Мир прост и сложен, логичен и странен, закономерен и хаотичен. Фундаментальные законы не объясняют эту двойственность — на самом деле, как мы видели, они высвечивают ее и углубляют. Природа людей тоже двойственна: мы крошечные и огромные, эфемерные и долгоживущие, мудрые и невежественные. Невозможно судить о физической реальности, по-настоящему не прочувствовав принцип дополнительности. Невозможно и понять без него самих себя.
Первым этот принцип сформулировал великий датский ученый Нильс Бор. По одной версии, Бор почерпнул его из опыта работы с квантовой физикой, а по другой — пришел к такому образу мыслей раньше, естественным образом, и как раз это сделало возможными его уникальные открытия. Некоторые биографы Бора объясняют все влиянием Сёрена Кьеркегора, датского мистика и философа, которым Бор восхищался.
Между первыми приблизительными представлениями о квантовом поведении, относящимися примерно к 1900 году, и созданием современной квантовой теории в конце 1920-х был период напряженных раздумий. Тогда казалось невозможным согласовать результаты различных экспериментов. Бор строил причудливые модели, которые объясняли одни наблюдения и игнорировали другие. Альберт Эйнштейн написал о его работе:
Мне всегда казалось чудом, что этой колеблющейся и полной противоречий основы оказалось достаточно, чтобы позволить Бору — человеку с гениальной интуицией и тонким чутьем — найти главнейшие законы <…> атомов, включая их значение для химии. Это мне кажется чудом и теперь. Это наивысшая музыкальность в области мысли.
Исходя из этого опыта, Бор развил принцип дополнительности в мощный метод, позволяющий проникнуть в суть вещей. Из точных наук этот мудрый метод перекочевал и в философию.

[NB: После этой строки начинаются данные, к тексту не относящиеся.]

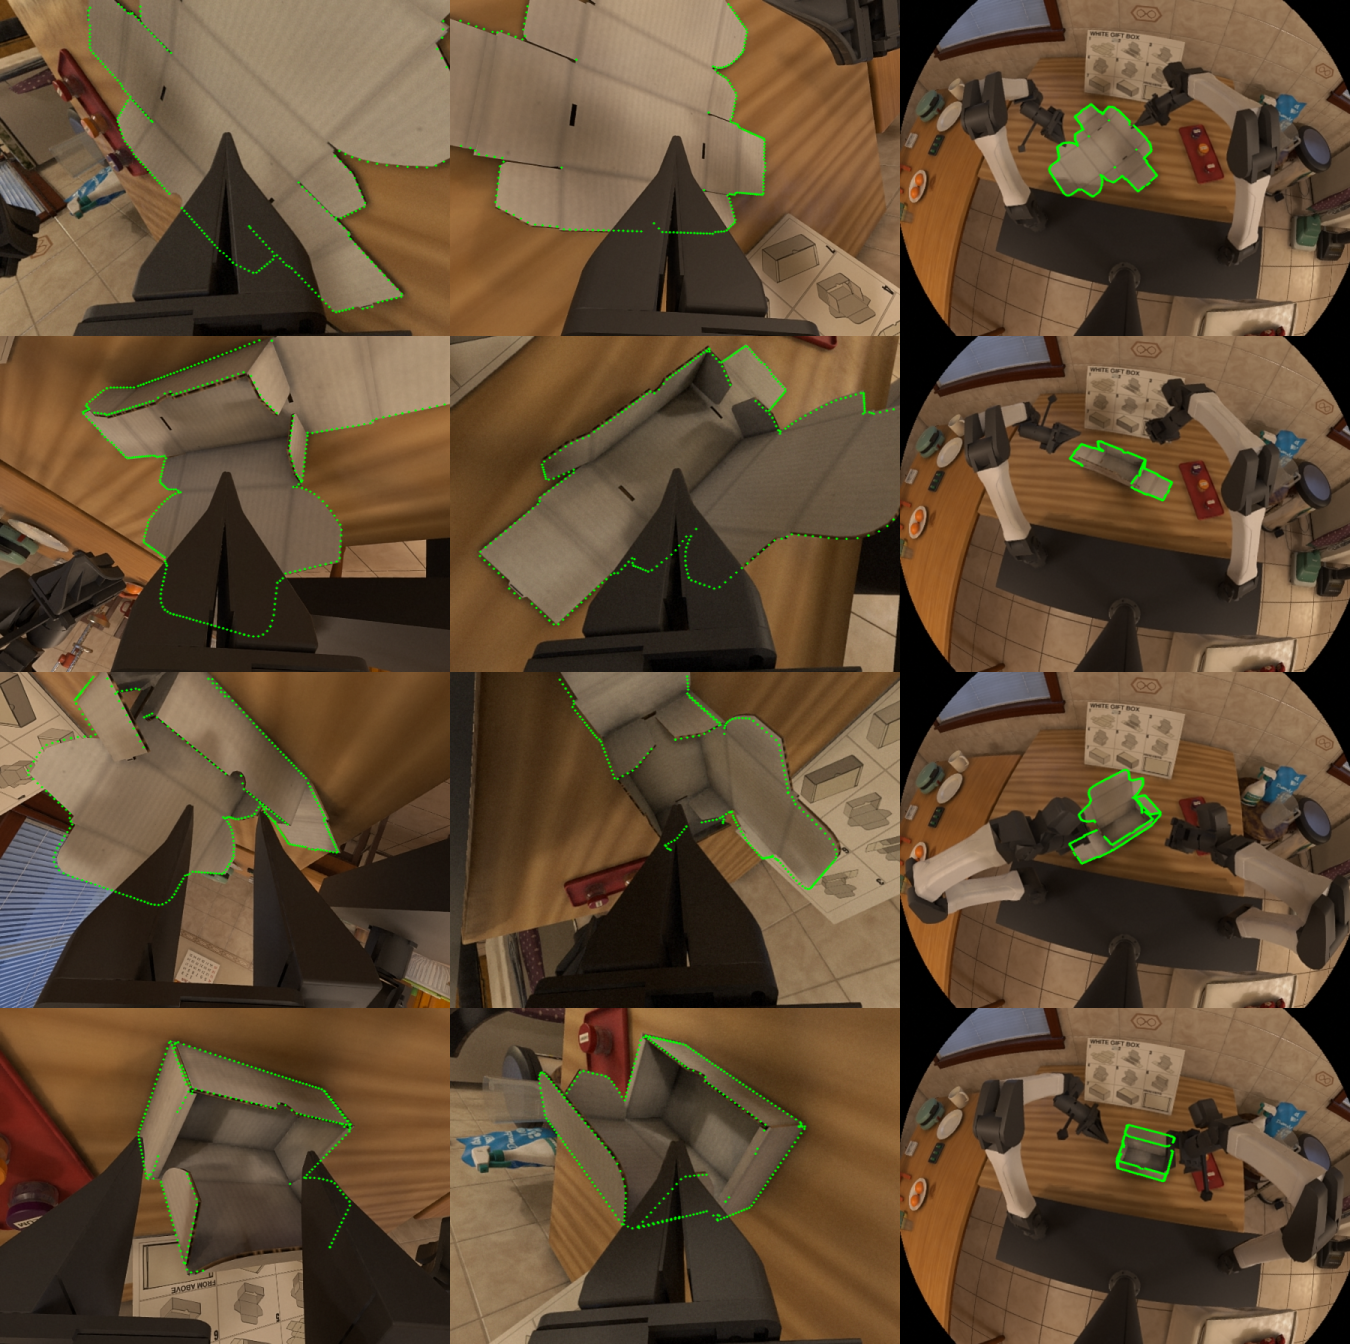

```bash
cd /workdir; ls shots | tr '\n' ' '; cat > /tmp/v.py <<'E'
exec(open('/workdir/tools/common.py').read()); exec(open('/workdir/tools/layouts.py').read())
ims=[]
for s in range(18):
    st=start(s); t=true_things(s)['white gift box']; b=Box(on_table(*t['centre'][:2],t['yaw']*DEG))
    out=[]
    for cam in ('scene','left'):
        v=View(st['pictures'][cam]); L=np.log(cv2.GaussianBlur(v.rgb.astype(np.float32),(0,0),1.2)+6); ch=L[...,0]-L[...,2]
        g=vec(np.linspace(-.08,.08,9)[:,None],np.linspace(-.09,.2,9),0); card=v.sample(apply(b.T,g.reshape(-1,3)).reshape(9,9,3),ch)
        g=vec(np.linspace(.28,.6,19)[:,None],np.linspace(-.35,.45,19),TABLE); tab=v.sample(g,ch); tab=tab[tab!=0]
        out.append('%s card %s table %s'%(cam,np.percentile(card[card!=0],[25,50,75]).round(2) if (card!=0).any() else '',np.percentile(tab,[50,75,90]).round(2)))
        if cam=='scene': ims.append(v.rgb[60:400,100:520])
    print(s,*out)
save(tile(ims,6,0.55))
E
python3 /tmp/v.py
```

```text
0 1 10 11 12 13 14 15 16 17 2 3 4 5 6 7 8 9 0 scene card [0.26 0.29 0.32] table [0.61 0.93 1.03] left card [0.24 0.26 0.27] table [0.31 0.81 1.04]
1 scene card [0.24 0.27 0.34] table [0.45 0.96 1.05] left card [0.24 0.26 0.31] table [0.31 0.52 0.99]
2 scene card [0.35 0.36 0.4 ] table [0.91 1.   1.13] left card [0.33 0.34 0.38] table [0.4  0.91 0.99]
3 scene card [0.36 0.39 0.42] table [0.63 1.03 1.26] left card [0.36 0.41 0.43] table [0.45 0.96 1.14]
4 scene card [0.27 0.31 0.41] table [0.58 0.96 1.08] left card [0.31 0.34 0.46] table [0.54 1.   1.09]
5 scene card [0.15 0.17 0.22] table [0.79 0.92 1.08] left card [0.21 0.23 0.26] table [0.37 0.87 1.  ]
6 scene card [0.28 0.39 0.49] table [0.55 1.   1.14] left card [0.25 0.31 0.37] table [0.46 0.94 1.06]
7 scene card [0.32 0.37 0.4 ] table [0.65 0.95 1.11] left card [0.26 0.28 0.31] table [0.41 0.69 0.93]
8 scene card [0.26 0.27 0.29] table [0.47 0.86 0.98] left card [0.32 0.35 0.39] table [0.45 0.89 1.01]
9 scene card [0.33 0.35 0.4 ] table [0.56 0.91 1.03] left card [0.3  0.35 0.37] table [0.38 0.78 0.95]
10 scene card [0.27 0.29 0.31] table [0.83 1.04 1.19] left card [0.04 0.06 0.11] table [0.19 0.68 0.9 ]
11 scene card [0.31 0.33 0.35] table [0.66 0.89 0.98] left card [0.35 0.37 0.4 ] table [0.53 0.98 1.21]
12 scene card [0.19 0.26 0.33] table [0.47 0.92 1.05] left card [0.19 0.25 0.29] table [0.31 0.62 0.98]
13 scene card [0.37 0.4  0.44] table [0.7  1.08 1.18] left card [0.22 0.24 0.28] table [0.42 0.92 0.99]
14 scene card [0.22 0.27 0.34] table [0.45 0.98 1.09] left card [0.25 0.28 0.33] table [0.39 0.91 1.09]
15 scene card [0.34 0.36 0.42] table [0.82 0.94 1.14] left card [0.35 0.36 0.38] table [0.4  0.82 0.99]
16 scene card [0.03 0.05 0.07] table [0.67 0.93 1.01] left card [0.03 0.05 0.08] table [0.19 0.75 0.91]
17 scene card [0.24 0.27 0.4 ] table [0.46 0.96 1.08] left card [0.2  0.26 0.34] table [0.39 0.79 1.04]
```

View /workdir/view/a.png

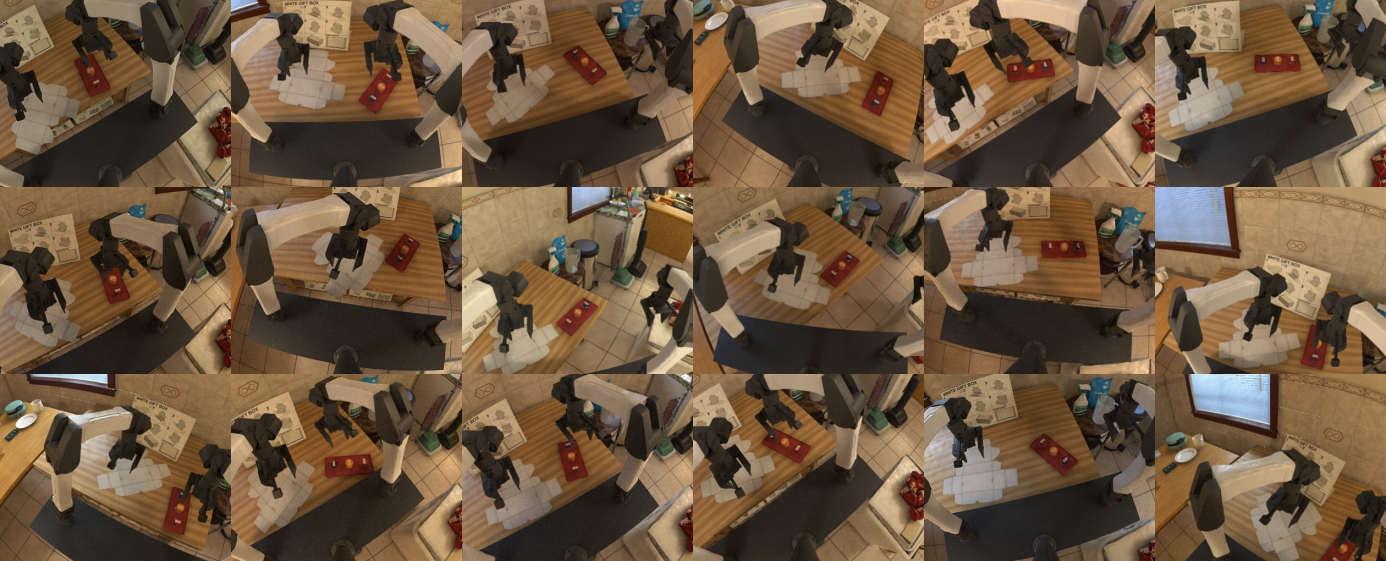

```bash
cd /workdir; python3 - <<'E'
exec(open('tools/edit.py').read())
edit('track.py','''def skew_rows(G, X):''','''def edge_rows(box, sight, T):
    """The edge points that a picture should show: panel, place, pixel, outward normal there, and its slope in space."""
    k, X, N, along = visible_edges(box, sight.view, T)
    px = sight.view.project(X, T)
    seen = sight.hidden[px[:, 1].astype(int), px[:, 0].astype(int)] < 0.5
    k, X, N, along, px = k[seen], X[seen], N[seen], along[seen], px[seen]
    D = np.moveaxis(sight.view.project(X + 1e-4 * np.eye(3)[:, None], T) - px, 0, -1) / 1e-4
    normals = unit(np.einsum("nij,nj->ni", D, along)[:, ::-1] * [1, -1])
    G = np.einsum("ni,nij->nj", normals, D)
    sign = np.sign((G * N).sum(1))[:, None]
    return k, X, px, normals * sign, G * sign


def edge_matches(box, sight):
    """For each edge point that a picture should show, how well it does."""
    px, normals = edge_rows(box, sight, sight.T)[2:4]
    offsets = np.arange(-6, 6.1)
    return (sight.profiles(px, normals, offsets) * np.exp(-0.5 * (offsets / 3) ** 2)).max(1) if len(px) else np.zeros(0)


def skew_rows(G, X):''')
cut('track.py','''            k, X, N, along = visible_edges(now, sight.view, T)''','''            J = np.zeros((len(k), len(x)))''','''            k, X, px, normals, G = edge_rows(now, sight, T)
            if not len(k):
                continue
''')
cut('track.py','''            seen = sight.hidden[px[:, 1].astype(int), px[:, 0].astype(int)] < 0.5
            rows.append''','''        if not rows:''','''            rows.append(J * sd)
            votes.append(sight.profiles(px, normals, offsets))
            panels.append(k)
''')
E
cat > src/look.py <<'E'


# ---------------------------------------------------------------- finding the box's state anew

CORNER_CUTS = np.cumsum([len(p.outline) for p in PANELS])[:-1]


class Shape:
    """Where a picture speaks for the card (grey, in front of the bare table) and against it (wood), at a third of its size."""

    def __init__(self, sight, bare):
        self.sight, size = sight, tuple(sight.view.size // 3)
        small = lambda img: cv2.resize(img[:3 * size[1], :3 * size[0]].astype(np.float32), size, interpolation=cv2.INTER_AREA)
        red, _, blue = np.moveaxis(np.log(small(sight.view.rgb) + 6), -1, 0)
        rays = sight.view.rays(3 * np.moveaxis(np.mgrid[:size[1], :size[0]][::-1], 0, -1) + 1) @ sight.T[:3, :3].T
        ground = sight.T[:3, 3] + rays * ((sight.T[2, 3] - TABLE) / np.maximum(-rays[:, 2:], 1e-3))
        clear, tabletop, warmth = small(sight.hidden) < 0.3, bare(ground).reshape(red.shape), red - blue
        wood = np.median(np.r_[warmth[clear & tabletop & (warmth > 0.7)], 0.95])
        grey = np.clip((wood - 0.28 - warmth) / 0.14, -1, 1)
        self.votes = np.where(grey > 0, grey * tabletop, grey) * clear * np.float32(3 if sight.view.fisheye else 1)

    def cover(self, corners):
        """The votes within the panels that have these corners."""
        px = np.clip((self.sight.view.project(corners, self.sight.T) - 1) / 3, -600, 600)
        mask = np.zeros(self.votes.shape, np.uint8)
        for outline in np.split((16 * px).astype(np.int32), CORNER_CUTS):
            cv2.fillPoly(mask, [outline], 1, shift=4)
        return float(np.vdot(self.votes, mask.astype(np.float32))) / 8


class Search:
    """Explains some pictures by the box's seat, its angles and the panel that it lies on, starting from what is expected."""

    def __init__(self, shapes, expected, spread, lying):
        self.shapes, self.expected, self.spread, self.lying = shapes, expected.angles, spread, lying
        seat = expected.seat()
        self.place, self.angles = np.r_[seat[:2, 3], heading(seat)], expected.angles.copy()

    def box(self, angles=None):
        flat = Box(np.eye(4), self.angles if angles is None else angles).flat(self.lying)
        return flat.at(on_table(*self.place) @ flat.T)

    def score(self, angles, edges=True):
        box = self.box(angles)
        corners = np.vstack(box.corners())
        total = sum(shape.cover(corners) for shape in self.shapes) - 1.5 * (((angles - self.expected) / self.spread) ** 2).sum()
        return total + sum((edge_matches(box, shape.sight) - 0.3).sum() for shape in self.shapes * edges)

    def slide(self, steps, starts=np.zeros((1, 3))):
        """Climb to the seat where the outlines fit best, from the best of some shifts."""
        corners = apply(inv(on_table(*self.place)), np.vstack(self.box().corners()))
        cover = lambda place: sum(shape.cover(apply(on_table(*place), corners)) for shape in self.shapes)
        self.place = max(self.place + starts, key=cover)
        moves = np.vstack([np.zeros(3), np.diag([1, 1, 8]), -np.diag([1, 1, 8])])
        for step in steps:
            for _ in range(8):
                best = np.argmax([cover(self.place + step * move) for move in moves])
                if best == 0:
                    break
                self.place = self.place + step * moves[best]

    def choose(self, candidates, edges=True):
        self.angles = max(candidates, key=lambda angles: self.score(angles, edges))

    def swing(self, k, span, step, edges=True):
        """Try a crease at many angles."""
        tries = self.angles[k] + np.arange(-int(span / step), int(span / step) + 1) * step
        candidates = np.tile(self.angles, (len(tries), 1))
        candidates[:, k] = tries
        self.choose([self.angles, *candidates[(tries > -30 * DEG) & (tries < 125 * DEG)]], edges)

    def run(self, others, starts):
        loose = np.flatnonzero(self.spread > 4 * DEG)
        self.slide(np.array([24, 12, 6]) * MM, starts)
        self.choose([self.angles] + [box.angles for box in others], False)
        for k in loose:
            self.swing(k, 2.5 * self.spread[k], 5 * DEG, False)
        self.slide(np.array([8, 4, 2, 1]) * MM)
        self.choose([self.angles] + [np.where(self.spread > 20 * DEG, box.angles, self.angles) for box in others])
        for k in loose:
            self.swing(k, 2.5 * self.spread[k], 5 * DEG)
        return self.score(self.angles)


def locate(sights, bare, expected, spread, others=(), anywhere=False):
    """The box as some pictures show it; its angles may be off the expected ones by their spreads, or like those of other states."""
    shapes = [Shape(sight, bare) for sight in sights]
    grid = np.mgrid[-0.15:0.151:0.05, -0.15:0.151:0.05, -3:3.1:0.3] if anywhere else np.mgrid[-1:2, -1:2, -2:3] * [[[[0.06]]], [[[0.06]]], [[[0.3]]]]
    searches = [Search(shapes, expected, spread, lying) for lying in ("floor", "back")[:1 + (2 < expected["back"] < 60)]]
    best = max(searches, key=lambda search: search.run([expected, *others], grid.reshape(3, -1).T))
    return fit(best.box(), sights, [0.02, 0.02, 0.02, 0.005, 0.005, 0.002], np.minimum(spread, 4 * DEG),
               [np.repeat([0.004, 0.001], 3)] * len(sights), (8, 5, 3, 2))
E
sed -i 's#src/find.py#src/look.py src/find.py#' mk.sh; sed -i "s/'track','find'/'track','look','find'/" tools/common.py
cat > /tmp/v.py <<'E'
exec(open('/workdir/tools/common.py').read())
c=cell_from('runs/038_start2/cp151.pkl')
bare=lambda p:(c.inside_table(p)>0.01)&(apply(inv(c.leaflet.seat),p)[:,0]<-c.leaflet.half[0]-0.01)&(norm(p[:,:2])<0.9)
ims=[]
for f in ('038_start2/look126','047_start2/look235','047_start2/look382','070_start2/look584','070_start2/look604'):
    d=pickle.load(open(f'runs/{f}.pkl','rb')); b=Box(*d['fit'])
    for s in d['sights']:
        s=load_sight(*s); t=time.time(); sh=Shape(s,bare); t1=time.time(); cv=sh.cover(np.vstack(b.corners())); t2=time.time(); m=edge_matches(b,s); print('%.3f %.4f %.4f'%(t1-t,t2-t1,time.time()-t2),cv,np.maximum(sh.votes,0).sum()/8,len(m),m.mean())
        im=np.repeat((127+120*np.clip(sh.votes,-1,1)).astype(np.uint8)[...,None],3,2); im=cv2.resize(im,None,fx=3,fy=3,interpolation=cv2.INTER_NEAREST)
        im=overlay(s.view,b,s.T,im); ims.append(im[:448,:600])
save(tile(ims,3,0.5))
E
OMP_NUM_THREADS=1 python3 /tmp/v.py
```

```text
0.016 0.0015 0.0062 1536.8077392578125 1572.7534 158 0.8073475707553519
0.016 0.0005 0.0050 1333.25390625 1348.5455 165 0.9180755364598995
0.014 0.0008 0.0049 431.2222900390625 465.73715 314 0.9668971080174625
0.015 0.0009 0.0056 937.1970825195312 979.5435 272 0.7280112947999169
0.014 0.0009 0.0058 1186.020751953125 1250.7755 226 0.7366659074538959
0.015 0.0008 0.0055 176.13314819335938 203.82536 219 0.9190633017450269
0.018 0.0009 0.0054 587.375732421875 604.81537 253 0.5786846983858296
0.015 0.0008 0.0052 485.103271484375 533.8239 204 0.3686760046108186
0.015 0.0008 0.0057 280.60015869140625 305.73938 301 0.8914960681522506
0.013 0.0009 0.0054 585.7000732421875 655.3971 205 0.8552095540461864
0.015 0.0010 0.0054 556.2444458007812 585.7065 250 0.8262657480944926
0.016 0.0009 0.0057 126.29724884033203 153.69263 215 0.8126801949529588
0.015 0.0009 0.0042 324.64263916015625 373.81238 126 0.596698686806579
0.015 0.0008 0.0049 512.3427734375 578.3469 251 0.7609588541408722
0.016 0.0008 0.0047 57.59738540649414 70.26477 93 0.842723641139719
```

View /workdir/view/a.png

В квантовой механике ключевой способ описания объекта, будь то электрон или слон, — его волновая функция. Волновая функция объекта — своего рода заготовка, которую мы можем превратить в прогнозы относительно его поведения. Мы можем совершать с волновой функцией разные манипуляции, получая ответы на разные вопросы. Если мы хотим предсказать, где будет находиться объект, мы должны обработать его волновую функцию одним способом, а если интересуемся скоростью — то другим.
Если не вдаваться в детали, эти два способа исследования волновой функции похожи на два способа анализа музыкального произведения: гармонический и мелодический. Гармонический анализ локален, только, в отличие от частицы, здесь отслеживается не точка в пространстве, а момент времени. Мелодический анализ исследует более общие свойства. Гармония — аналог местоположения, а мелодия — скорости.
Мы не можем провести эти два вида анализа одновременно. Они мешают друг другу. Если вы хотите узнать о местоположении, придется обработать информацию о волновой функции таким образом, что будут уничтожены данные о скорости, и наоборот.
Хотя точные детали сложны, я все же подчеркну: все сказанное основывается на прочном математическом фундаменте. В современной квантовой теории дополнительность — факт, а не голословное утверждение.
До сих пор я обсуждал принцип квантовой дополнительности, используя такие понятия, как волновые функции и обработка информации. Но мы можем рассмотреть ситуацию более конкретно, с другой — экспериментальной — точки зрения. Вместо того чтобы спросить, как исследовать волновую функцию частицы и сделать прогнозы о ее поведении, мы спросим, как нам взаимодействовать с частицей, чтобы измерить ее свойства.
В рамках математического аппарата квантовой механики комплементарность положения частицы и ее скорости формулируется как теорема. Но так можно описать природу, а не раскрыть истину. В действительности многие основатели квантовой теории, включая Эйнштейна, скептически относились к ее сложившейся математической форме. Из невозможности квантовой теории одновременно предсказать положение и скорость должна следовать наша неспособность одновременно измерять эти свойства в эксперименте. Иначе нам потребовался бы новый математический аппарат, пригодный для описания таких измерений.